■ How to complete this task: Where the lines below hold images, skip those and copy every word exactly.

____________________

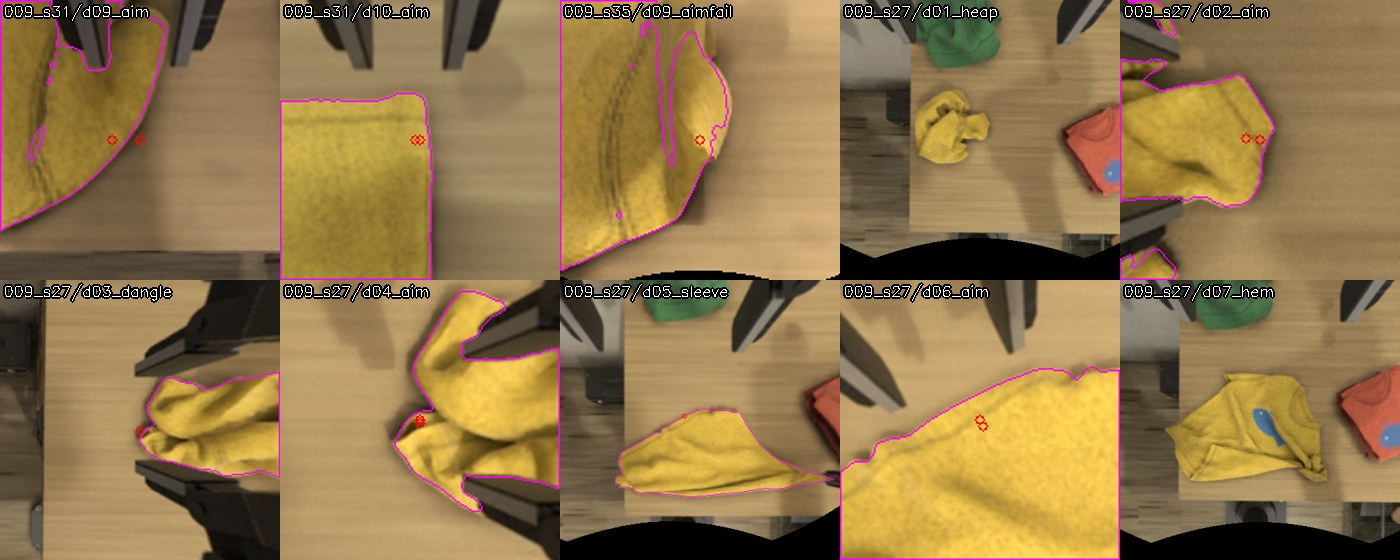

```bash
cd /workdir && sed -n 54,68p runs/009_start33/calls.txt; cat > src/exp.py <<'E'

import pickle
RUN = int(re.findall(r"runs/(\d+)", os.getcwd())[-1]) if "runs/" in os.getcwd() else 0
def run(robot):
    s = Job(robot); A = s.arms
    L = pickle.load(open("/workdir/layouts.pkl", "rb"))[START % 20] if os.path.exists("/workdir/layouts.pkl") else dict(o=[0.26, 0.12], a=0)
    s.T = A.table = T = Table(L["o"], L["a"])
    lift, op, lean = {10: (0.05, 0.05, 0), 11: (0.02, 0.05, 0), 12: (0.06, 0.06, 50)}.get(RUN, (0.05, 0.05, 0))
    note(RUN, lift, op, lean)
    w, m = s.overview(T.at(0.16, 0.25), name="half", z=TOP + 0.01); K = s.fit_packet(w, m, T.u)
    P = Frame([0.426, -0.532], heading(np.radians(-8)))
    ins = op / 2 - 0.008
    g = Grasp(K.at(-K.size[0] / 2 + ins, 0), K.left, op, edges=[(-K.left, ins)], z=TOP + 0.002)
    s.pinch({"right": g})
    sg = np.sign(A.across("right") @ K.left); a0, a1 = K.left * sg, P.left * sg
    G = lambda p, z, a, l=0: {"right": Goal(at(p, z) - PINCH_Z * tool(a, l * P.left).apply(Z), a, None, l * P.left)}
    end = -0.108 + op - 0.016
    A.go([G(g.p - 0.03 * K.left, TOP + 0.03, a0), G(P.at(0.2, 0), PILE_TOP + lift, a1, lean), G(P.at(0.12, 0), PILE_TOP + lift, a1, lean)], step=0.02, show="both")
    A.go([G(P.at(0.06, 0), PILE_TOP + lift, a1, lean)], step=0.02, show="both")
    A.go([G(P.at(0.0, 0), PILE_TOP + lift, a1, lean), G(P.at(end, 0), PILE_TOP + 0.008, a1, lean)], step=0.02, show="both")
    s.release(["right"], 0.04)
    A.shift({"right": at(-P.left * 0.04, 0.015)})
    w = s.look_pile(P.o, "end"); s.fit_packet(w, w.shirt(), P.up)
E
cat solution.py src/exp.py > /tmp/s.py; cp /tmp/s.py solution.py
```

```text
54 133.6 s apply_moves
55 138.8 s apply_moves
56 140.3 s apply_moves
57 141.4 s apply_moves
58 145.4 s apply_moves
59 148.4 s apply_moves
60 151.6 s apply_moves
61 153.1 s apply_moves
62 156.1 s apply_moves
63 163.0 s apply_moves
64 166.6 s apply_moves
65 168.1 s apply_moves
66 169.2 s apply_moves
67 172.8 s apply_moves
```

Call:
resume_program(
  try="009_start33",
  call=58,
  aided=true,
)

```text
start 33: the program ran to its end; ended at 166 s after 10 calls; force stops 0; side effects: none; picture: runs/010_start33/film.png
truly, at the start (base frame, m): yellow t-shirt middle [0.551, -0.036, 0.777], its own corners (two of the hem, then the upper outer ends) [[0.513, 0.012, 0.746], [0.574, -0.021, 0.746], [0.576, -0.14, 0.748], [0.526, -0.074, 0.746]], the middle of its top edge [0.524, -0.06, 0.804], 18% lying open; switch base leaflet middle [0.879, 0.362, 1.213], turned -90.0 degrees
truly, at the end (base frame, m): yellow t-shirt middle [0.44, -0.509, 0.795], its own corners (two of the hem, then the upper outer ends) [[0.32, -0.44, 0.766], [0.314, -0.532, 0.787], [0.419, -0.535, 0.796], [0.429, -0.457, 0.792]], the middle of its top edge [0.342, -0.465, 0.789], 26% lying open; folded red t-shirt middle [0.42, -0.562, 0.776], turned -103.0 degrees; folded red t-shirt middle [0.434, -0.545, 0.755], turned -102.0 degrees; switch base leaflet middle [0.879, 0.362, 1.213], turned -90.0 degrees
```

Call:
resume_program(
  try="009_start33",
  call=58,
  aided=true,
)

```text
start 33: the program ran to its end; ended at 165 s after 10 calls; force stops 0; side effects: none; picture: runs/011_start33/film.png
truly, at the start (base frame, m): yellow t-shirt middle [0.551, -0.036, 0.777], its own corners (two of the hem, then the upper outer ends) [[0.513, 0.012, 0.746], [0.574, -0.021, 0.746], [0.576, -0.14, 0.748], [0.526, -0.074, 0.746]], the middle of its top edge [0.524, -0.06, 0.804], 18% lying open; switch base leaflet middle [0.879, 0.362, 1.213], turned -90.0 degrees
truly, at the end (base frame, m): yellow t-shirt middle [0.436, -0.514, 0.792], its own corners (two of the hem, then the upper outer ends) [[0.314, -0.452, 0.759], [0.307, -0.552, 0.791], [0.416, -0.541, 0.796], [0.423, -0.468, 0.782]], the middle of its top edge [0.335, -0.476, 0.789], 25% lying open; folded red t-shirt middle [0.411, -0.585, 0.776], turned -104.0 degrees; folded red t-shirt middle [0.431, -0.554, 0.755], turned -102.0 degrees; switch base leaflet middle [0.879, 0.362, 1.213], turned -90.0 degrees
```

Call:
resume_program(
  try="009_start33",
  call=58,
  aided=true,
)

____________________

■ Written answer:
```bash
cd /workdir && sed -n 54,68p runs/009_start33/calls.txt; cat > src/exp.py <<'E'

import pickle
RUN = int(re.findall(r"runs/(\d+)", os.getcwd())[-1]) if "runs/" in os.getcwd() else 0
def run(robot):
    s = Job(robot); A = s.arms
    L = pickle.load(open("/workdir/layouts.pkl", "rb"))[START % 20] if os.path.exists("/workdir/layouts.pkl") else dict(o=[0.26, 0.12], a=0)
    s.T = A.table = T = Table(L["o"], L["a"])
    lift, op, lean = {10: (0.05, 0.05, 0), 11: (0.02, 0.05, 0), 12: (0.06, 0.06, 50)}.get(RUN, (0.05, 0.05, 0))
    note(RUN, lift, op, lean)
    w, m = s.overview(T.at(0.16, 0.25), name="half", z=TOP + 0.01); K = s.fit_packet(w, m, T.u)
    P = Frame([0.426, -0.532], heading(np.radians(-8)))
    ins = op / 2 - 0.008
    g = Grasp(K.at(-K.size[0] / 2 + ins, 0), K.left, op, edges=[(-K.left, ins)], z=TOP + 0.002)
    s.pinch({"right": g})
    sg = np.sign(A.across("right") @ K.left); a0, a1 = K.left * sg, P.left * sg
    G = lambda p, z, a, l=0: {"right": Goal(at(p, z) - PINCH_Z * tool(a, l * P.left).apply(Z), a, None, l * P.left)}
    end = -0.108 + op - 0.016
    A.go([G(g.p - 0.03 * K.left, TOP + 0.03, a0), G(P.at(0.2, 0), PILE_TOP + lift, a1, lean), G(P.at(0.12, 0), PILE_TOP + lift, a1, lean)], step=0.02, show="both")
    A.go([G(P.at(0.06, 0), PILE_TOP + lift, a1, lean)], step=0.02, show="both")
    A.go([G(P.at(0.0, 0), PILE_TOP + lift, a1, lean), G(P.at(end, 0), PILE_TOP + 0.008, a1, lean)], step=0.02, show="both")
    s.release(["right"], 0.04)
    A.shift({"right": at(-P.left * 0.04, 0.015)})
    w = s.look_pile(P.o, "end"); s.fit_packet(w, w.shirt(), P.up)
E
cat solution.py src/exp.py > /tmp/s.py; cp /tmp/s.py solution.py
```

```text
54 133.6 s apply_moves
55 138.8 s apply_moves
56 140.3 s apply_moves
57 141.4 s apply_moves
58 145.4 s apply_moves
59 148.4 s apply_moves
60 151.6 s apply_moves
61 153.1 s apply_moves
62 156.1 s apply_moves
63 163.0 s apply_moves
64 166.6 s apply_moves
65 168.1 s apply_moves
66 169.2 s apply_moves
67 172.8 s apply_moves
```

Call:
resume_program(
  try="009_start33",
  call=58,
  aided=true,
)

```text
start 33: the program ran to its end; ended at 166 s after 10 calls; force stops 0; side effects: none; picture: runs/010_start33/film.png
truly, at the start (base frame, m): yellow t-shirt middle [0.551, -0.036, 0.777], its own corners (two of the hem, then the upper outer ends) [[0.513, 0.012, 0.746], [0.574, -0.021, 0.746], [0.576, -0.14, 0.748], [0.526, -0.074, 0.746]], the middle of its top edge [0.524, -0.06, 0.804], 18% lying open; switch base leaflet middle [0.879, 0.362, 1.213], turned -90.0 degrees
truly, at the end (base frame, m): yellow t-shirt middle [0.44, -0.509, 0.795], its own corners (two of the hem, then the upper outer ends) [[0.32, -0.44, 0.766], [0.314, -0.532, 0.787], [0.419, -0.535, 0.796], [0.429, -0.457, 0.792]], the middle of its top edge [0.342, -0.465, 0.789], 26% lying open; folded red t-shirt middle [0.42, -0.562, 0.776], turned -103.0 degrees; folded red t-shirt middle [0.434, -0.545, 0.755], turned -102.0 degrees; switch base leaflet middle [0.879, 0.362, 1.213], turned -90.0 degrees
```

Call:
resume_program(
  try="009_start33",
  call=58,
  aided=true,
)

```text
start 33: the program ran to its end; ended at 165 s after 10 calls; force stops 0; side effects: none; picture: runs/011_start33/film.png
truly, at the start (base frame, m): yellow t-shirt middle [0.551, -0.036, 0.777], its own corners (two of the hem, then the upper outer ends) [[0.513, 0.012, 0.746], [0.574, -0.021, 0.746], [0.576, -0.14, 0.748], [0.526, -0.074, 0.746]], the middle of its top edge [0.524, -0.06, 0.804], 18% lying open; switch base leaflet middle [0.879, 0.362, 1.213], turned -90.0 degrees
truly, at the end (base frame, m): yellow t-shirt middle [0.436, -0.514, 0.792], its own corners (two of the hem, then the upper outer ends) [[0.314, -0.452, 0.759], [0.307, -0.552, 0.791], [0.416, -0.541, 0.796], [0.423, -0.468, 0.782]], the middle of its top edge [0.335, -0.476, 0.789], 25% lying open; folded red t-shirt middle [0.411, -0.585, 0.776], turned -104.0 degrees; folded red t-shirt middle [0.431, -0.554, 0.755], turned -102.0 degrees; switch base leaflet middle [0.879, 0.362, 1.213], turned -90.0 degrees
```

Call:
resume_program(
  try="009_start33",
  call=58,
  aided=true,
)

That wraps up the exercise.